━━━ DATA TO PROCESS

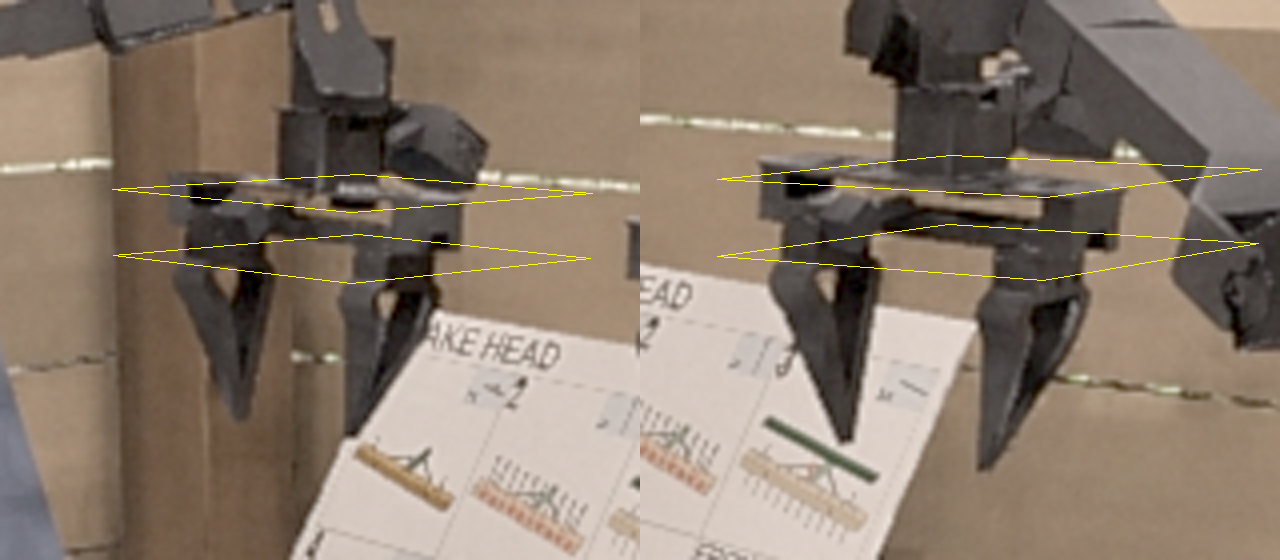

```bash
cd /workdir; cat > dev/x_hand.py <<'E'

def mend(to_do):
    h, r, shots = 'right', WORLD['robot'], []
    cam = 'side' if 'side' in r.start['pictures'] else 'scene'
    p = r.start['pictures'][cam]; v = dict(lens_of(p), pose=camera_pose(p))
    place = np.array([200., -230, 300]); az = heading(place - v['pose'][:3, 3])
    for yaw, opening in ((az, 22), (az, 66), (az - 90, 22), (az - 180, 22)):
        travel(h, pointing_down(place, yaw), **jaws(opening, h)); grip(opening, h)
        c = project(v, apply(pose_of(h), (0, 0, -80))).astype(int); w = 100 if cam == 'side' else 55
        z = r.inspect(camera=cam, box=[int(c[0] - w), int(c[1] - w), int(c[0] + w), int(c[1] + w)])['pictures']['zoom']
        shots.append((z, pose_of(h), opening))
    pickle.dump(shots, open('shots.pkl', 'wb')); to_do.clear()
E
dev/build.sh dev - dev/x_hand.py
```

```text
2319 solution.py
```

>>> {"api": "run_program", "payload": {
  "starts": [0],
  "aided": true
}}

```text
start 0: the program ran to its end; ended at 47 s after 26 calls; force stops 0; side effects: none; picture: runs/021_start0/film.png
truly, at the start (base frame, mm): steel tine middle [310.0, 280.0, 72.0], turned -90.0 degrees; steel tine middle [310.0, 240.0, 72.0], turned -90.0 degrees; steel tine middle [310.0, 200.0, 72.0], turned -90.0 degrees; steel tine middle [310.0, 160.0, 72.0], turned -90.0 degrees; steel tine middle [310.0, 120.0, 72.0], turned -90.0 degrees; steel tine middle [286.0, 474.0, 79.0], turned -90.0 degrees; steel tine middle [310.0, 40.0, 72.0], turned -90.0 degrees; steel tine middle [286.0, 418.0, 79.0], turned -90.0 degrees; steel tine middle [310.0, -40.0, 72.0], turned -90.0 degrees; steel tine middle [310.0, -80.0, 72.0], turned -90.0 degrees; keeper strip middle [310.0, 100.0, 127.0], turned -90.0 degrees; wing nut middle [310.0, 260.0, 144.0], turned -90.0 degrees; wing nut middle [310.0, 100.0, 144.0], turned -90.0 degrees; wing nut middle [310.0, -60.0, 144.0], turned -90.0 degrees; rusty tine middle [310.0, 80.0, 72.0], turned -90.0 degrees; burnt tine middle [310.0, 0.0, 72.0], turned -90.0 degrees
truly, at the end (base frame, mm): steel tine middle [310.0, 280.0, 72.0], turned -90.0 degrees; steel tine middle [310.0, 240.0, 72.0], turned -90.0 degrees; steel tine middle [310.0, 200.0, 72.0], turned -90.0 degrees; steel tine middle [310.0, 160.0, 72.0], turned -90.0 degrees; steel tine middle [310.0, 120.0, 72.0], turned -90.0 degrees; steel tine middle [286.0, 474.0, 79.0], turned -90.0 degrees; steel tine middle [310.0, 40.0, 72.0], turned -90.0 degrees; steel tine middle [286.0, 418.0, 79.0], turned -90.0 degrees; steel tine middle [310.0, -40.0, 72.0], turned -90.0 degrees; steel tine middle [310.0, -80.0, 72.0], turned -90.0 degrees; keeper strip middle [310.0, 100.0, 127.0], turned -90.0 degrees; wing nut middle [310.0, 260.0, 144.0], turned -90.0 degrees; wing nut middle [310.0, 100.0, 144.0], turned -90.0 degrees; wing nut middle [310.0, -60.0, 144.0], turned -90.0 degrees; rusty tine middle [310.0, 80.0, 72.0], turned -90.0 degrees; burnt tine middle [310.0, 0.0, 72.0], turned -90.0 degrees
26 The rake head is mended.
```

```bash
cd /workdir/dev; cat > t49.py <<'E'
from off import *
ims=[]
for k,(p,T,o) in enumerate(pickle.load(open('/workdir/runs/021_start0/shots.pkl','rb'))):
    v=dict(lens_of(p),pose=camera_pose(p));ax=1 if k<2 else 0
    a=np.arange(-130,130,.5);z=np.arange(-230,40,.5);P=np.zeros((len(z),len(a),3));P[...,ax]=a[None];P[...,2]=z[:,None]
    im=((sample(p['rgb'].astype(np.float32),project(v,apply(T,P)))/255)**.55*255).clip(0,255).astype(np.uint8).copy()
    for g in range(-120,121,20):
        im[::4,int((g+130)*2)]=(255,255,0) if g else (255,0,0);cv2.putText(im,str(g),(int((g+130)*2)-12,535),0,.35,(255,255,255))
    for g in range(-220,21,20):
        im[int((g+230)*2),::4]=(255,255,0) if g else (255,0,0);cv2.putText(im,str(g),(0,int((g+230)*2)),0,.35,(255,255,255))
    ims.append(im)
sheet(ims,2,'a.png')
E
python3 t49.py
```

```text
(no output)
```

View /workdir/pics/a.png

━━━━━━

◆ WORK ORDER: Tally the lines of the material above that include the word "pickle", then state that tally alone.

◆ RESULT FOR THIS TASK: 2